Em 1873, Vladimir Kovalevsky [en] rejeitou a reclassificação de Gervais de Hyopotamus crispus (= Elomeryx crispus) para Xiphodon.[15] Em 1876, o naturalista britânico William Henry Flower expressou incerteza sobre se Dichodon era suficientemente distinto de Xiphodon. Como não gostava do conceito de ter múltiplos gêneros proximamente relacionados, ele optou por colocar em Xiphodon a espécie recém-erigida Xiphodon platyceps.[16] No mesmo ano, Kovalevsky erigiu uma espécie menor recém-determinada que ele nomeou Xiphodon castrense em homenagem à comuna francesa de Castres. Ele também afirmou que seus pré-molares afiados justificavam a etimologia do gênero "dente de espada".[17] Gervais erigiu outra espécie que ele atribuiu provisoriamente a Xiphodon no mesmo ano, nomeando-a X? tragulinum.[18] Em 1884, o naturalista francês Henri Filhol [en] erigiu a espécie Xiphodon magnum com base em um fóssil de mandíbula inferior, argumentando que a espécie era maior que Xiphodon gracilis.[19]

O naturalista britânico Richard Lydekker revisou as espécies conhecidas de Dichodon e Xiphodon em 1885, confirmando que ambos são gêneros distintos. Ele também reafirmou a validade de Xiphodon gracilis e Xiphodon gelyensis, e então sinonimizou Xiphodontherium, erigido anteriormente por Filhol em 1877, com Xiphodon, reclassificando assim Xiphodontherium secundarius para Xiphodon. Ele também sugeriu que Xiphodon platyceps pode ser sinônimo de Dacrytherium [en] ovinum. Ele não fez referência a Xiphodon castrense em seu catálogo.[20] Em 1886, o paleontólogo alemão Max Schlosser [en] transferiu "X. gelyense" para o gênero mais novo Phaneromeryx.[21]

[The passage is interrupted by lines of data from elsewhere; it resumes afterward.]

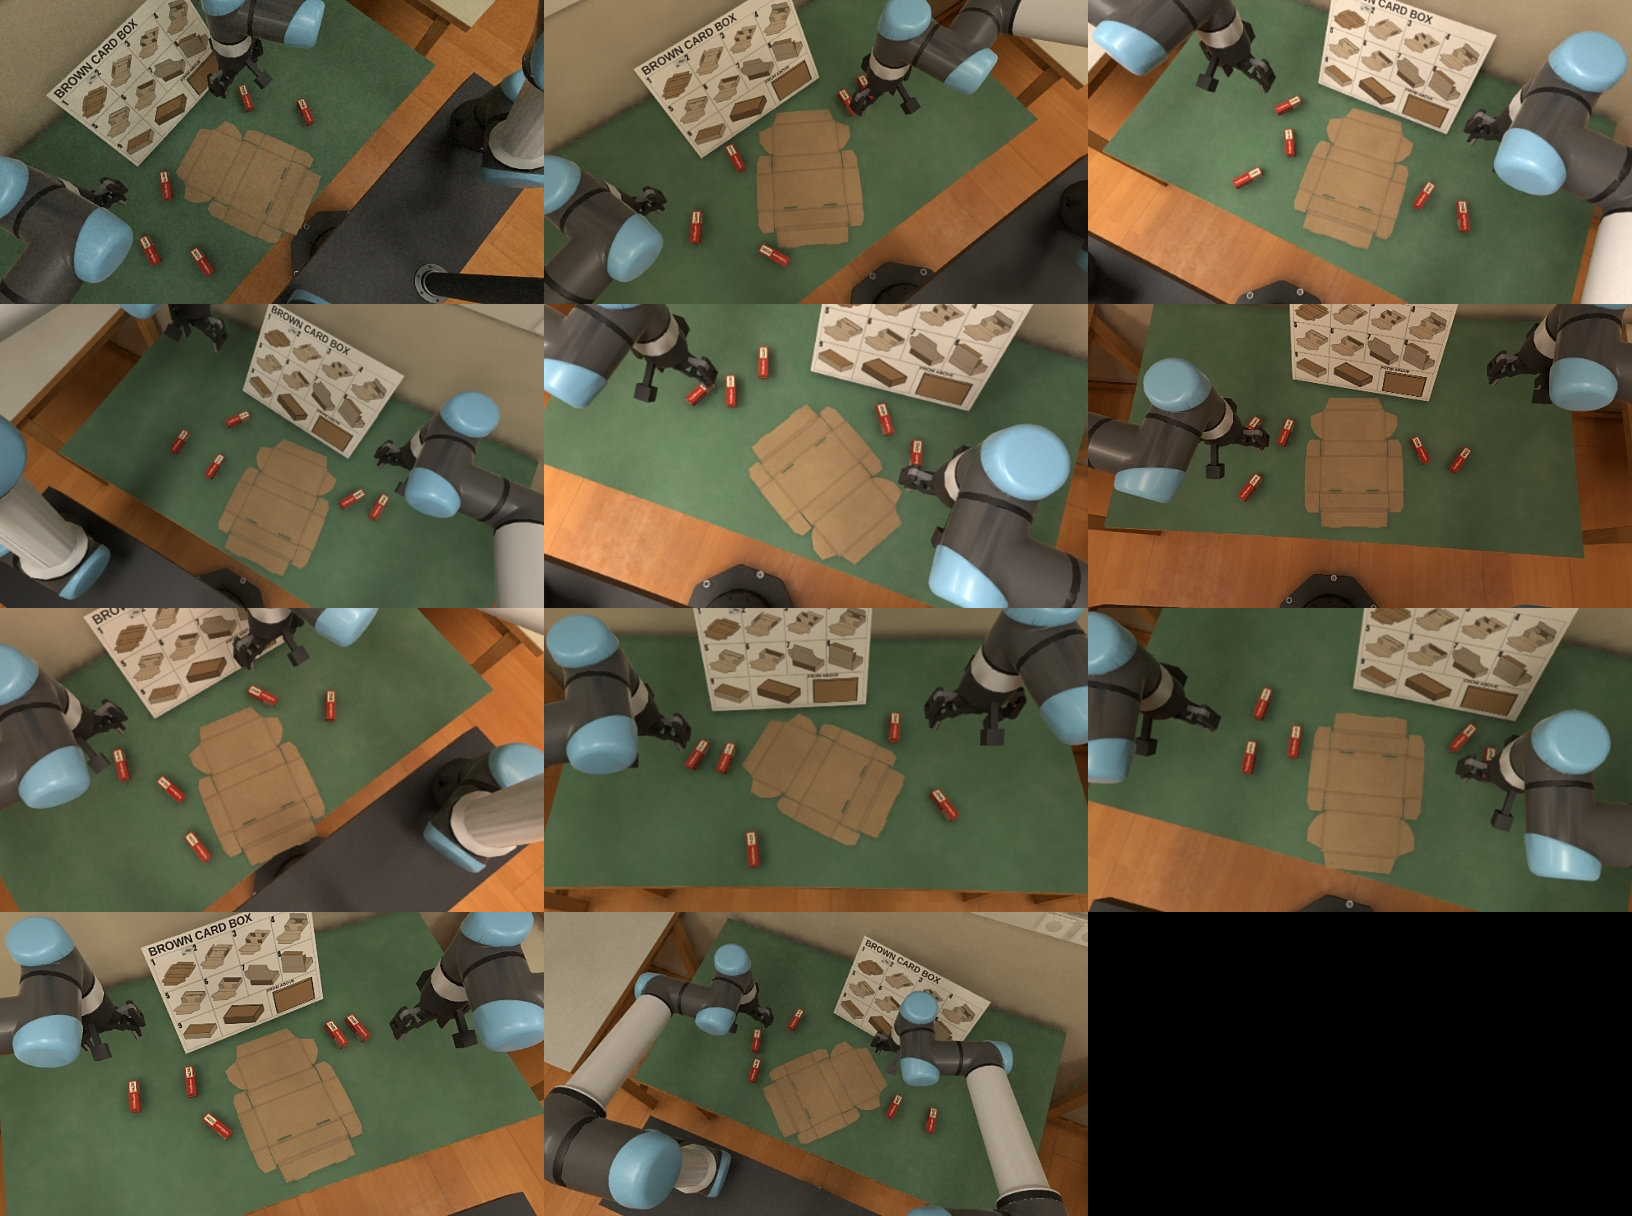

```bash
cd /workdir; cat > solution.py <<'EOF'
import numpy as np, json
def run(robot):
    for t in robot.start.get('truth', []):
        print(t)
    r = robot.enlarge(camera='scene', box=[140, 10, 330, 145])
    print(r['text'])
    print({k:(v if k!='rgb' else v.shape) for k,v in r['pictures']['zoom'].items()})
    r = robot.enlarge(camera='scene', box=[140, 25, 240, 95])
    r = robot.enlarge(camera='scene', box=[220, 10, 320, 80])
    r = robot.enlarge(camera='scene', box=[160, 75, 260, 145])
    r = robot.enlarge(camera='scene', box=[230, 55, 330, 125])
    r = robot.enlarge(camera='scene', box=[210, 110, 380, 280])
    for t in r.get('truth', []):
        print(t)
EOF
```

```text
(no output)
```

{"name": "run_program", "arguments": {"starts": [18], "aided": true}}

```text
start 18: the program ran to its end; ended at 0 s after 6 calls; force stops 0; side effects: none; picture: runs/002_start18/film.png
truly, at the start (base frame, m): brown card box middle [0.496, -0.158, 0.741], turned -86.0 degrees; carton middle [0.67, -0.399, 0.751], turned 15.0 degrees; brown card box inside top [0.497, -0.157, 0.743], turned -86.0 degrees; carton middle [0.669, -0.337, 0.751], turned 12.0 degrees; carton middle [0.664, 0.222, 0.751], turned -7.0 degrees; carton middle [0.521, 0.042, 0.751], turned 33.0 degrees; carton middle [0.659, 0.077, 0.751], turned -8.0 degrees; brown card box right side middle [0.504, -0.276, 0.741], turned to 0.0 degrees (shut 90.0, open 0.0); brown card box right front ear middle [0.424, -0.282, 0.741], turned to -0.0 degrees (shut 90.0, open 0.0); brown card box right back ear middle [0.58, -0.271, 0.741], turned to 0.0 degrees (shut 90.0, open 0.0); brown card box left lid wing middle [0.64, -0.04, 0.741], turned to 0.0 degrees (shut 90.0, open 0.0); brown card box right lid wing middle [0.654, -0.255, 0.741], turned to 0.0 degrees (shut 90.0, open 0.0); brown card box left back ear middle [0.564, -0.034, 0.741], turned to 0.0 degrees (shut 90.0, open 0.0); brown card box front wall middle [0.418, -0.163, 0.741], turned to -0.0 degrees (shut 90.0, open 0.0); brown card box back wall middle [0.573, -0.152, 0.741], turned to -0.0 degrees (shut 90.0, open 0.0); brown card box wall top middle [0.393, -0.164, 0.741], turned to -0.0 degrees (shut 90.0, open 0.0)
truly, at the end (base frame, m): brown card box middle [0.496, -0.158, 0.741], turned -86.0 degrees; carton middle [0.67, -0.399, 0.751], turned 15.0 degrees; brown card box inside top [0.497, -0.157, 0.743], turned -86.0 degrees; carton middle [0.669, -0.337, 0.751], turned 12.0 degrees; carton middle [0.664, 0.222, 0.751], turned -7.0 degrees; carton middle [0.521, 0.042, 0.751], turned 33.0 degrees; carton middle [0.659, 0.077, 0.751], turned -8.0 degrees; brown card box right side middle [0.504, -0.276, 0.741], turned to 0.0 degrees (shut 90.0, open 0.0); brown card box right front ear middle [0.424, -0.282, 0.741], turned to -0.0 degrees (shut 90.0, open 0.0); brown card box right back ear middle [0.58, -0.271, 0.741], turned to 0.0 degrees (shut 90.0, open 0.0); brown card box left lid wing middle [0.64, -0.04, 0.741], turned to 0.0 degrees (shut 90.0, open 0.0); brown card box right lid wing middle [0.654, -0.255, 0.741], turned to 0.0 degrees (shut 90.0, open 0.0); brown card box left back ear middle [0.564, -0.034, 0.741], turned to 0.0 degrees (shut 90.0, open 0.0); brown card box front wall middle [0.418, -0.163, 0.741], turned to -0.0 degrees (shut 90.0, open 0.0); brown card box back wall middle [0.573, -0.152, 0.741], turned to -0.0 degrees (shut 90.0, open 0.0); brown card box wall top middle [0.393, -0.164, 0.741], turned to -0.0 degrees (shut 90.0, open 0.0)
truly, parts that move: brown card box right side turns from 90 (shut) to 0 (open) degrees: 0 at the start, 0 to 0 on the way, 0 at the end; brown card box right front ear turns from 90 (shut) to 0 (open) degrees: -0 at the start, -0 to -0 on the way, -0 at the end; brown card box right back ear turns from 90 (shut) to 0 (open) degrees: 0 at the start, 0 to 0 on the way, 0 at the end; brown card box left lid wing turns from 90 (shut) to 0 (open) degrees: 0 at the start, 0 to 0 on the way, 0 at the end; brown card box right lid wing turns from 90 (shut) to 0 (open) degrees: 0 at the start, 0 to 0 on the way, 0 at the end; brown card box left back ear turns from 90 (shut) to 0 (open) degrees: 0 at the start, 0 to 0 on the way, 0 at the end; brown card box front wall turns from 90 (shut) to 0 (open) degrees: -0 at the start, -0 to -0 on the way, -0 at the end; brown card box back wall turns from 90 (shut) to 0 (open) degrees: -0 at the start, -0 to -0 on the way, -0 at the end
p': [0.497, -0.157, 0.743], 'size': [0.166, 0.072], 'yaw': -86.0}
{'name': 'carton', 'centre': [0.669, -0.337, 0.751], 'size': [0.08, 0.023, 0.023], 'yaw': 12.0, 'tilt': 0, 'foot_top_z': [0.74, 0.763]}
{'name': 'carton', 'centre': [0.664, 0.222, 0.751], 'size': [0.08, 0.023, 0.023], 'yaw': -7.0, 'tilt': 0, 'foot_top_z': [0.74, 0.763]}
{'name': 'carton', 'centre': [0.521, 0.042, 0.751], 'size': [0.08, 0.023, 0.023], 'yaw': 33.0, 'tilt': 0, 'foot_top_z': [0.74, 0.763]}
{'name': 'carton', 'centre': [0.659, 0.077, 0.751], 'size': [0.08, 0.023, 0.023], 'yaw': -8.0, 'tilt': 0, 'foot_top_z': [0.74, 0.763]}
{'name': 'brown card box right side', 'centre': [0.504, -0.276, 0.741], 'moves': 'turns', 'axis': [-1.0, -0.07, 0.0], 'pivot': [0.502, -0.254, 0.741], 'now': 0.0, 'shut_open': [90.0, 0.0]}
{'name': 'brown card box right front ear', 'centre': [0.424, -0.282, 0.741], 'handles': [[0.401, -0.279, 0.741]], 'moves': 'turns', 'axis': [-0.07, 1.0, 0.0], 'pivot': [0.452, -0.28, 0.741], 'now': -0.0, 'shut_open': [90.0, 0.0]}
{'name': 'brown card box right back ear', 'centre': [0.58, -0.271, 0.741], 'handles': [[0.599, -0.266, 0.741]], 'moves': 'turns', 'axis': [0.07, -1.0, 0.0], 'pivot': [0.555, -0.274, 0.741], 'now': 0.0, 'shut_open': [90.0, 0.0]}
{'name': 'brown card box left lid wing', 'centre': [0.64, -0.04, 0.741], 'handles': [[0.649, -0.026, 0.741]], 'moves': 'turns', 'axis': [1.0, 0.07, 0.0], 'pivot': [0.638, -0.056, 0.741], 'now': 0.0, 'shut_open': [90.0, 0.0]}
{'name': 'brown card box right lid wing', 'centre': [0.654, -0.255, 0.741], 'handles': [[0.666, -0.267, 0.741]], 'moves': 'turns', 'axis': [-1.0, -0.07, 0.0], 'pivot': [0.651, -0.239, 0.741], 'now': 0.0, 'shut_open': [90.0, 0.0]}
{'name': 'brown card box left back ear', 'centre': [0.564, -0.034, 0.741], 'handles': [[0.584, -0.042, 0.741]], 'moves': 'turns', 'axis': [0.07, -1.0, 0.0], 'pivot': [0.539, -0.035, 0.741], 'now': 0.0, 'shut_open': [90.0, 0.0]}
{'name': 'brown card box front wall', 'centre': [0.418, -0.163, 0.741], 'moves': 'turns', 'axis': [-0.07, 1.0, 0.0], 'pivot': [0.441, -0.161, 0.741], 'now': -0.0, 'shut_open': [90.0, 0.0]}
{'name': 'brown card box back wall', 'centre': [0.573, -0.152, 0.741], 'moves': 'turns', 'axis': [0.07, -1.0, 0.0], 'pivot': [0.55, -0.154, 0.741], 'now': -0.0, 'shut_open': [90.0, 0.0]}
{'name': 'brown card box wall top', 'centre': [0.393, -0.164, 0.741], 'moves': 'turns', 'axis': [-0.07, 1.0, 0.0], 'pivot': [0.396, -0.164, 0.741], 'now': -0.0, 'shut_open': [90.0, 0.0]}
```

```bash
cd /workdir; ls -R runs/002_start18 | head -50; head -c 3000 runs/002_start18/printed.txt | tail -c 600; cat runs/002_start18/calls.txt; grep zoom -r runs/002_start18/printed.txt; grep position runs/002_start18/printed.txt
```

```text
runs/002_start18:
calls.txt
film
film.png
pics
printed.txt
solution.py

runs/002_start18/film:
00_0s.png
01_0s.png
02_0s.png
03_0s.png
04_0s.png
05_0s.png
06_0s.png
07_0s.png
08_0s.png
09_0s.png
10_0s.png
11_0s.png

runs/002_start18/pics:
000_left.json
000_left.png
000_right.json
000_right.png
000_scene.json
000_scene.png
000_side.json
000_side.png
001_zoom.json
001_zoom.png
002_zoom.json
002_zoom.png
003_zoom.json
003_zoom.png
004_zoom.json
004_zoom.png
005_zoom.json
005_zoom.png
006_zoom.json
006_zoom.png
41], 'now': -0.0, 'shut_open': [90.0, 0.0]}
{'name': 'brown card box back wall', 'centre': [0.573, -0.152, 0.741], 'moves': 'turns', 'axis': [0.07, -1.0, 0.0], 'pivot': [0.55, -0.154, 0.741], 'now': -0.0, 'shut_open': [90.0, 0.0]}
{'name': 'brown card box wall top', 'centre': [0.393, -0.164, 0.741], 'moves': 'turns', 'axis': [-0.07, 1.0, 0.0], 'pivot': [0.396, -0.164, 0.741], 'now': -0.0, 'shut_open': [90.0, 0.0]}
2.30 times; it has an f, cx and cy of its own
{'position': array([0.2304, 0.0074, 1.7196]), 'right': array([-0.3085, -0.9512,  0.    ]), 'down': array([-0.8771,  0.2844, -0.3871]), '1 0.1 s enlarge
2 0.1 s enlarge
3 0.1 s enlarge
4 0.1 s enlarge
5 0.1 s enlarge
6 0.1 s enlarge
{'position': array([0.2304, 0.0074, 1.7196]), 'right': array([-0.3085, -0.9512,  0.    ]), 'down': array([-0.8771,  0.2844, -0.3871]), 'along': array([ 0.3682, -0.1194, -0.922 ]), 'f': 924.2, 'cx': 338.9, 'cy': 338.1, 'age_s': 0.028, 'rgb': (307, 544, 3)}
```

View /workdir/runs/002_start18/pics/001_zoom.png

Em 1910, o paleontólogo suíço Hans Georg Stehlin [en] sinonimizou Xiphodontherium com Amphimeryx [en], tornando também Xiphodontherium primaevum e Xiphodontherium secundarium sinônimos de Amphimeryx murinus no processo. Ele afirmou que X. platyceps era muito provavelmente sinônimo de Dichodon cuspidatum, considerou X? tragulinum um nome duvidoso e expressou dúvida de que X. magnum, se válido, realmente pertencesse a Xiphodon. Ele também criou a espécie X. intermedium com base em medidas dentárias intermediárias entre o menor X. castrense e o maior X. gracile.[22]

Em 2000, Jerry J. Hooker e Marc Weidmann listaram X. castrensis como um nome emendado para X. castrense.[23] Segundo Jörg Erfurt e Grégoire Métais em 2007, X. castrensis e X. intermedium não possuem diagnósticos diferenciais definidos além dos tamanhos dentários.[24]

Classificação

Retrato de Georges Cuvier, que erigiu Xiphodon em 1822

Xiphodon é o gênero-tipo [en] da Xiphodontidae, uma família de artiodáctilos do Paleogeno endêmica da Europa Ocidental que viveu do Eoceno Médio ao Oligoceno Inferior (~44 Ma a 33 Ma). Como as outras famílias de artiodáctilos endêmicas contemporâneas da Europa Ocidental, as origens evolutivas da Xiphodontidae são pouco conhecidas. Embora se pensasse que Xiphodon tivesse aparecido já em MP10 das zonas do Paleogeno de mamíferos [en] com base em uma localidade, essa atribuição baseia-se em material fóssil muito pobre.[24] Em vez disso, geralmente se pensa que a Xiphodontidae apareceu pela primeira vez em MP14, tornando-os os primeiros representantes de artiodáctilos com dentição selenodonte a aparecer na massa de terra, juntamente com Amphimerycidae [en].[25] Mais especificamente, os primeiros representantes de xifodontes a aparecer foram os gêneros Dichodon e Haplomeryx [en].[26] Dichodon e Haplomeryx continuaram a persistir no Eoceno Superior, enquanto Xiphodon fez sua primeira aparição em MP16. Outro xifodonte, Paraxiphodon [en], é conhecido por ter ocorrido apenas em localidades de MP17a.[26] Os três primeiros gêneros viveram até o Oligoceno Inferior, onde foram registrados como extintos como resultado do evento de mudança faunística da Grande Coupure.[27]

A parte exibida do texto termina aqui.